Calmodulin Activation by Calcium Transients in the Postsynaptic Density of Dendritic Spines

The entry of calcium into dendritic spines can trigger a sequence of biochemical reactions that begins with the activation of calmodulin (CaM) and ends with long-term changes to synaptic strengths. The degree of activation of CaM can depend on highly local elevations in the concentration of calcium and the duration of transient increases in calcium concentration. Accurate measurement of these local changes in calcium is difficult because the spaces are so small and the numbers of molecules are so low. We have therefore developed a Monte Carlo model of intracellular calcium dynamics within the spine that included calcium binding proteins, calcium transporters and ion channels activated by voltage and glutamate binding. The model reproduced optical recordings using calcium indicator dyes and showed that without the dye the free intracellular calcium concentration transient was much higher than predicted from the fluorescent signal. Excitatory postsynaptic potentials induced large, long-lasting calcium gradients across the postsynaptic density, which activated CaM. When glutamate was released at the synapse 10 ms before an action potential occurred, simulating activity patterns that strengthen hippocampal synapses, the calcium gradient and activation of CaM in the postsynaptic density were much greater than when the order was reversed, a condition that decreases synaptic strengths, suggesting a possible mechanism underlying the induction of long-term changes in synaptic strength. The spatial and temporal mechanisms for selectivity in CaM activation demonstrated here could be used in other signaling pathways.

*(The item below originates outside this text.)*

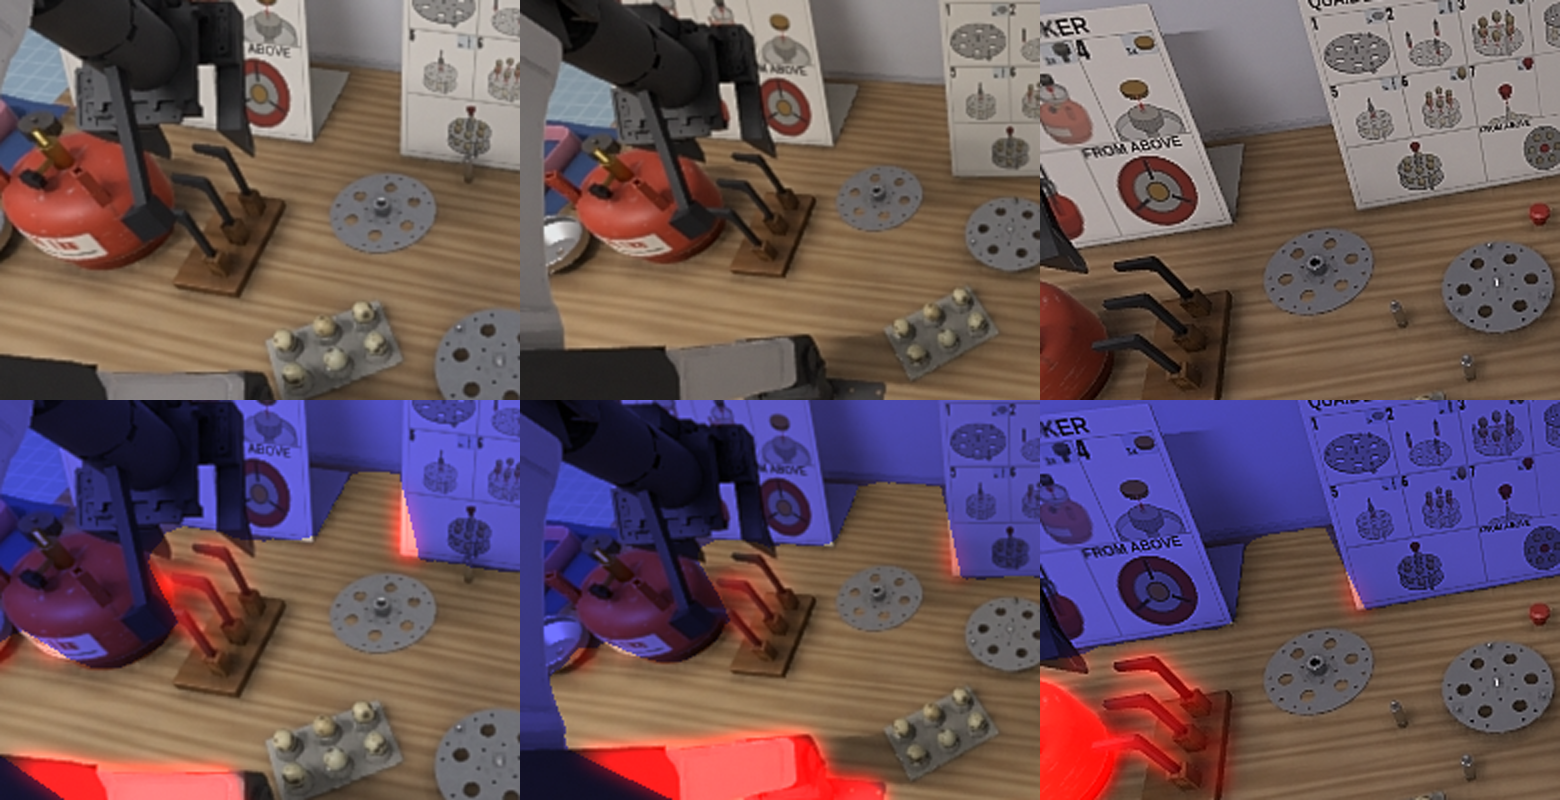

钙进入树突棘可触发一系列生化反应，该反应以钙调蛋白（calmodulin, CaM）的激活为起始，最终以突触强度的长期改变告终。钙调蛋白的激活程度可取决于钙浓度的极高局部升高幅度，以及钙浓度瞬时升高的持续时长。由于该空间尺度极小且分子数量极低，精准测量钙的这类局部变化颇具难度。为此，我们构建了树突棘内细胞内钙动力学的蒙特卡洛（Monte Carlo）模型，该模型纳入了钙结合蛋白、钙转运体，以及受电压激活和谷氨酸结合激活的离子通道。该模型复现了基于钙指示剂染料的光学记录结果，并揭示：在未使用染料的情况下，细胞内游离钙的瞬时浓度远高于从荧光信号推算出的数值。兴奋性突触后电位可在突触后致密区引发大范围且持续时间长久的钙梯度，进而激活钙调蛋白。当谷氨酸在动作电位发生前10毫秒于突触处释放时（该实验条件模拟了增强海马突触的活动模式），突触后致密区的钙梯度与钙调蛋白激活程度，远高于动作电位先于谷氨酸释放的反向实验条件（后者会削弱突触强度），这提示了介导突触强度长期改变的潜在机制。本研究揭示的钙调蛋白激活选择性的时空机制，可应用于其他信号通路当中。